家族や多くの戦友を失ったハン・サンヨル少尉(イム・シワン)は、失意のまま最前線から釜山に転属となる。
そこで戦争孤児の世話を任されると、児童合唱団を結成してボランティアのジュミ(コ・アソン)とともに彼らに歌を教え始める。
◆感想<Caution!内容に触れています。>
・今作は「船上のピアニスト」と同様の、音楽を主軸とした反戦映画である。序盤は南北朝鮮の激しい戦闘シーンが描かれるが、徐々に戦闘シーンは少なくなり、逆に親を亡くした幼い少年少女が主役となっていく。
・特に、オ・ドング少年と妹のスンの兄妹が、父から教えられた北の曲を韓国軍の前で歌ってしまったが故に、父が殺されてしまい、スンが歌を歌えなくなってしまう姿は哀しい。
・ハン・サンヨル少尉とジュミが「児童合唱団」のオーディションをしたときの、オ・ドング少年のボーイソプラノの歌声は素晴らしい。
そして、オ・ドング少年の父の密告により家族を殺されてしまった少年とが、且つては仲が良かったのに犬猿の仲になっている事を知っているハン・サンヨル少尉が二人にそれぞれ、”ダニー・ボーイ”と”アニー・ローリー”をそれぞれ歌わせて、二人の歌声が和音となり、美しい調べになるシーンも素晴らしい。
そして、ハン・サンヨル少尉は言うのである。”違う歌を歌っても、和音となるのだ・・。”と。
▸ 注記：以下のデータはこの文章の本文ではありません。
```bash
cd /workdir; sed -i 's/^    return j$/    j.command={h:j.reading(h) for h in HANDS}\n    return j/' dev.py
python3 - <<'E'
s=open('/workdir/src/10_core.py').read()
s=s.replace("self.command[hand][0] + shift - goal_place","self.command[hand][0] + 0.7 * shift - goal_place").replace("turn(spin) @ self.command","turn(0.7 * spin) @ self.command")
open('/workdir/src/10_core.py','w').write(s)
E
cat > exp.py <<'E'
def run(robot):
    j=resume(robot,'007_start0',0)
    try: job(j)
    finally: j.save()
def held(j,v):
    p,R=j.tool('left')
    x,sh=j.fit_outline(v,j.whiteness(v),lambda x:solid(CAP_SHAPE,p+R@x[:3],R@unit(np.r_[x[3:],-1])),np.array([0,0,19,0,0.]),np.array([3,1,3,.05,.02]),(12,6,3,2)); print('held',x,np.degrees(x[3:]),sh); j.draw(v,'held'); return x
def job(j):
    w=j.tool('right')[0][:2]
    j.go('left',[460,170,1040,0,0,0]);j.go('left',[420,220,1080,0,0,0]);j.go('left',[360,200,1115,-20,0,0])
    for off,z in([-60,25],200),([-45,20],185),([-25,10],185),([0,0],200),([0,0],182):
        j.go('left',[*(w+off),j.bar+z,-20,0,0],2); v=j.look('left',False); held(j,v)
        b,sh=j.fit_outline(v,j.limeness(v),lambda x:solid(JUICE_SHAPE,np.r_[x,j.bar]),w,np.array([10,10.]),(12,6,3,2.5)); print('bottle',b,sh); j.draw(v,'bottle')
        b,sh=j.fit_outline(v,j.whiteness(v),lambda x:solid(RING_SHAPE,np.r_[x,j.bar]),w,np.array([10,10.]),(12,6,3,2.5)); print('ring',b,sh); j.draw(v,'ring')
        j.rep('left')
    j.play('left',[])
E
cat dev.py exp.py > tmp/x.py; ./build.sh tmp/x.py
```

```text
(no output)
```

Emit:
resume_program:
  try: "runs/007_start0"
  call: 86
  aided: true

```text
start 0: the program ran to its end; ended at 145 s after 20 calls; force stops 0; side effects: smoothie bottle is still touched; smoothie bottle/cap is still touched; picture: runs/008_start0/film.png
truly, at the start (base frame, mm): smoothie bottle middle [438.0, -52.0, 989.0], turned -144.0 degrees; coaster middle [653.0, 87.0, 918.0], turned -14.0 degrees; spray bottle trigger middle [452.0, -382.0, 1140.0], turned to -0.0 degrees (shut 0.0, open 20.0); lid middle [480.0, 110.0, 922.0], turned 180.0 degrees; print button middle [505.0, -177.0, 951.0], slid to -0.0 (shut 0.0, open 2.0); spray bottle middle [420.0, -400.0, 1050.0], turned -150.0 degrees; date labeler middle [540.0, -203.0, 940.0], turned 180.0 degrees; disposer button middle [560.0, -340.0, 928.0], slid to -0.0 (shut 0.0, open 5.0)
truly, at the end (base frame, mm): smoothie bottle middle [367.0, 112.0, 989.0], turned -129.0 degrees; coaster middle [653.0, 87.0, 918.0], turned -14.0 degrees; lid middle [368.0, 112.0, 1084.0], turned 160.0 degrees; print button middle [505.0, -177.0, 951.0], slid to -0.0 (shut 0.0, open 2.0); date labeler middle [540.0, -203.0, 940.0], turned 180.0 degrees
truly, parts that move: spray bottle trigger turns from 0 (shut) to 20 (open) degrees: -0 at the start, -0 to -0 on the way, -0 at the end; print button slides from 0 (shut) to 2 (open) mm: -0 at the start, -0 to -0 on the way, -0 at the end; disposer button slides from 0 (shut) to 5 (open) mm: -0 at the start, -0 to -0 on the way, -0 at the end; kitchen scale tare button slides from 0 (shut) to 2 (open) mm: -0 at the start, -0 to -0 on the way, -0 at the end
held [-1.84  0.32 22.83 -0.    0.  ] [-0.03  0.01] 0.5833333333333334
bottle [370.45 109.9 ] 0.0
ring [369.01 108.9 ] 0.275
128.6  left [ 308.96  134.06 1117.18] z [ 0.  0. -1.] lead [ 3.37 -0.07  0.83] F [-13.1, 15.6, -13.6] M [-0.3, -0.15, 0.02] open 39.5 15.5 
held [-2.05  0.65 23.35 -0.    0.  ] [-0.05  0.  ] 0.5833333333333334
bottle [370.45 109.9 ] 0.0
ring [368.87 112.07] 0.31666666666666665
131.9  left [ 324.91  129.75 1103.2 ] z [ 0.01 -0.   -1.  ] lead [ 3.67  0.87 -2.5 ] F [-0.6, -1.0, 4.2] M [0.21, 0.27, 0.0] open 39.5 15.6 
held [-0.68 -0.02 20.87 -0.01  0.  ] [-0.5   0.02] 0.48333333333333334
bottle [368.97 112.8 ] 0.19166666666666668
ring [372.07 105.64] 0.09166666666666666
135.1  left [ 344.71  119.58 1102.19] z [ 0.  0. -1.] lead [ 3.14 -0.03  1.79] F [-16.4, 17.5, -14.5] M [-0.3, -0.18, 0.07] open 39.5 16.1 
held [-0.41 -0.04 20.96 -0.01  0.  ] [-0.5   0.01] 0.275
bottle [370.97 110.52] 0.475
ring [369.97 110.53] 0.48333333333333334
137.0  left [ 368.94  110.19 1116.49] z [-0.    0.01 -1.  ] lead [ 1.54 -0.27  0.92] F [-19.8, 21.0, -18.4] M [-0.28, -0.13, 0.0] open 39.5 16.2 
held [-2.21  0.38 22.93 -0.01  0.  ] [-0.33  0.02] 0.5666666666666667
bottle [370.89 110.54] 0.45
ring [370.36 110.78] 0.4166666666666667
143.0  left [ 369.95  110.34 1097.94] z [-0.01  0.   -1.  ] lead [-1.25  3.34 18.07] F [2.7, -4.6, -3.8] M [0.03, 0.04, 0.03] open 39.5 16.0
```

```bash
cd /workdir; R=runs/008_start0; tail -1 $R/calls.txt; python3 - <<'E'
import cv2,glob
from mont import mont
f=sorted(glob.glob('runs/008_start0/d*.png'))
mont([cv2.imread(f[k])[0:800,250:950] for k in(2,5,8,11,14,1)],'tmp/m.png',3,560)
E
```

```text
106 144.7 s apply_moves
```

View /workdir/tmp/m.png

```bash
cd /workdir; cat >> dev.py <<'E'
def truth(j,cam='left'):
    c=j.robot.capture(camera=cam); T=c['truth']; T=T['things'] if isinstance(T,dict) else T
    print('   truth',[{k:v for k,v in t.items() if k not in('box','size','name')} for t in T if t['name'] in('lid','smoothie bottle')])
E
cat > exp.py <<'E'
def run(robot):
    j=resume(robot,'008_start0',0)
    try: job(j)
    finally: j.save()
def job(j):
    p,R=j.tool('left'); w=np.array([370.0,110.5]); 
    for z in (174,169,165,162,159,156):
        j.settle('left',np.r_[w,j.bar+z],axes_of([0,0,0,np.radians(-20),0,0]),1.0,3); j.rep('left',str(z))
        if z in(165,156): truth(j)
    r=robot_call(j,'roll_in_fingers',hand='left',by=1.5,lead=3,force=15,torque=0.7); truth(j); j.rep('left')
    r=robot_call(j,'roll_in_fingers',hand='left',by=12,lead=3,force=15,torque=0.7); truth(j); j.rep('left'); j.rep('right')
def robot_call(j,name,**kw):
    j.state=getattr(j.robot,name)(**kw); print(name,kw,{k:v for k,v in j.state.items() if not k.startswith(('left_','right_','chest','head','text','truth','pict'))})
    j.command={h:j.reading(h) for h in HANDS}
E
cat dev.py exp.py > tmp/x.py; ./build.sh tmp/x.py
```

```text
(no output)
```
・今作では孤児たちを使って金儲けをするや愚劣な金持ちのボンボンや彼に媚びへつらう片腕が鉤手になっているカルゴリ(イ・ヒジュン)が登場するが、ハン・サンヨル少尉が少女に手を出すボンボンを殴りつけ、更にはカルゴリとも乱闘になるが、海に落ちた彼をハン・サンヨル少尉が救った事から、カルゴリの善性が頭をもたげ、ボンボンに対し反旗を翻すシーンは印象的である。
■「児童合唱団」が戦地慰問をする事になり、ハン・サンヨル少尉が危険と判断し、解散を命じるシーンで、オ・ドング少年が”僕たちは歌いたい”と訴えて、多数決で存続が決まるシーンからの、戦地でオ・ドング少年と妹のスンの兄妹が迷子になってしまい、オ・ドング少年が北の兵士に撃たれてしまうシーン。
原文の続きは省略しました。